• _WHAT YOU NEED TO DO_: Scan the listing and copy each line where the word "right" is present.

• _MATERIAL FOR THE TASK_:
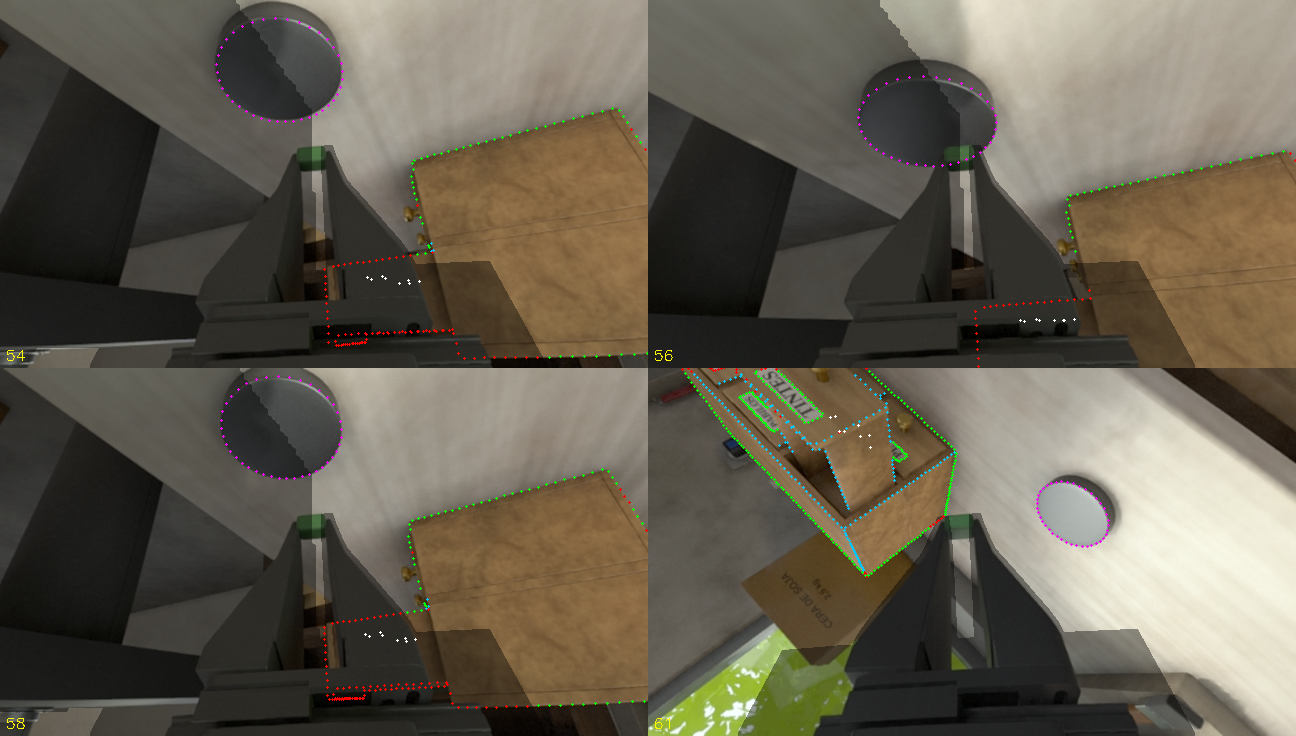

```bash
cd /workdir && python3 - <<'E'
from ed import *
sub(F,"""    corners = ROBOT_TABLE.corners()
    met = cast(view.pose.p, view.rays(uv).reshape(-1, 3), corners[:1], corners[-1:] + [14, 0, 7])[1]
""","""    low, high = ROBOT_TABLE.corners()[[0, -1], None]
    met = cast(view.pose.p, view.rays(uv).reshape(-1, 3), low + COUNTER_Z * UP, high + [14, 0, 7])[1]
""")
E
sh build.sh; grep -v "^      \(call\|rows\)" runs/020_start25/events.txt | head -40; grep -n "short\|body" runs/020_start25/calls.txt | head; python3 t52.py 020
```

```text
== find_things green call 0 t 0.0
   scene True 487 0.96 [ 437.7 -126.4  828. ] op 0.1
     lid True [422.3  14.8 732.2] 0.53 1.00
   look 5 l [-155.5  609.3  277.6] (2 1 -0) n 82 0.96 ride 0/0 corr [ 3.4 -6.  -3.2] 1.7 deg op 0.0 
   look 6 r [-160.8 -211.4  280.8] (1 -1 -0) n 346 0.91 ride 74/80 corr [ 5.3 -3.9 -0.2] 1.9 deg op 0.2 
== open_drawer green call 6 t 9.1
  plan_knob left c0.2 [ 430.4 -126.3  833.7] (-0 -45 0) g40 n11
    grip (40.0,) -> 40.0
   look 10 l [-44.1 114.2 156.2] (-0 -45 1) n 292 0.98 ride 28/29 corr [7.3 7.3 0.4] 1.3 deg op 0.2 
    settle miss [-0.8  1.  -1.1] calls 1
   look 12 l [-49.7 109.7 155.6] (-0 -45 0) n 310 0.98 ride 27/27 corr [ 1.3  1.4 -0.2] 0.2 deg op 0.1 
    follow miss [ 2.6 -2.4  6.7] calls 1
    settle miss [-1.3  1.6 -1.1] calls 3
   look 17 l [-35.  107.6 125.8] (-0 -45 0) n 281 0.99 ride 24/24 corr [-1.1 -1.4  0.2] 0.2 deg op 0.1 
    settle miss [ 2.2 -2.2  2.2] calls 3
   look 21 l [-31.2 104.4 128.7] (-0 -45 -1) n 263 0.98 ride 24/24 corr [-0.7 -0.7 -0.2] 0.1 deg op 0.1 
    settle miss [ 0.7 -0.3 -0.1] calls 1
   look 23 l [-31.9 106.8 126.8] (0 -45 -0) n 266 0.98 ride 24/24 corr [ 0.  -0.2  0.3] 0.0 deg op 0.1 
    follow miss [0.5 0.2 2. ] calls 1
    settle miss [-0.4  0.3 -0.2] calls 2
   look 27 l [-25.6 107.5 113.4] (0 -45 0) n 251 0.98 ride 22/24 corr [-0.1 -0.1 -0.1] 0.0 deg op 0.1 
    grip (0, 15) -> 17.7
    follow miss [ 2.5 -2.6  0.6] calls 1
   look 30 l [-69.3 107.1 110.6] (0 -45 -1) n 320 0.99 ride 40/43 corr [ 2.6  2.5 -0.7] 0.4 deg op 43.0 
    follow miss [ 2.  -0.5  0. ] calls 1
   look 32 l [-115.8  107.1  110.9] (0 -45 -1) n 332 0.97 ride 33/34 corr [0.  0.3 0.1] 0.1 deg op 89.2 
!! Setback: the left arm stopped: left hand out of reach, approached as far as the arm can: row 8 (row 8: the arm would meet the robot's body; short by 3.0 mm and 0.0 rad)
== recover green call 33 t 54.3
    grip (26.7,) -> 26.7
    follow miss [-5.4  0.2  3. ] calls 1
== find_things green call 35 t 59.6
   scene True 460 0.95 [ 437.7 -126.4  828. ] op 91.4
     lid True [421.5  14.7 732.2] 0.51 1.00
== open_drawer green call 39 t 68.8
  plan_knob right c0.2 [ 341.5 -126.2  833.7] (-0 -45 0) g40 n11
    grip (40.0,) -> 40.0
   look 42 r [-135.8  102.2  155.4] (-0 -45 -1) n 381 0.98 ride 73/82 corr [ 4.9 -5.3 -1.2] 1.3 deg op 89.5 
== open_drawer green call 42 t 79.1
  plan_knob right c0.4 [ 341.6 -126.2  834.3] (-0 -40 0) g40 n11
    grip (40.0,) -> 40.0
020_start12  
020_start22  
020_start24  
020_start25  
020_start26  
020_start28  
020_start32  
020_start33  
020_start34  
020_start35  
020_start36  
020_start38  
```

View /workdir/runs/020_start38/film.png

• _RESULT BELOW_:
  plan_knob right c0.2 [ 341.5 -126.2  833.7] (-0 -45 0) g40 n11
  plan_knob right c0.4 [ 341.6 -126.2  834.3] (-0 -40 0) g40 n11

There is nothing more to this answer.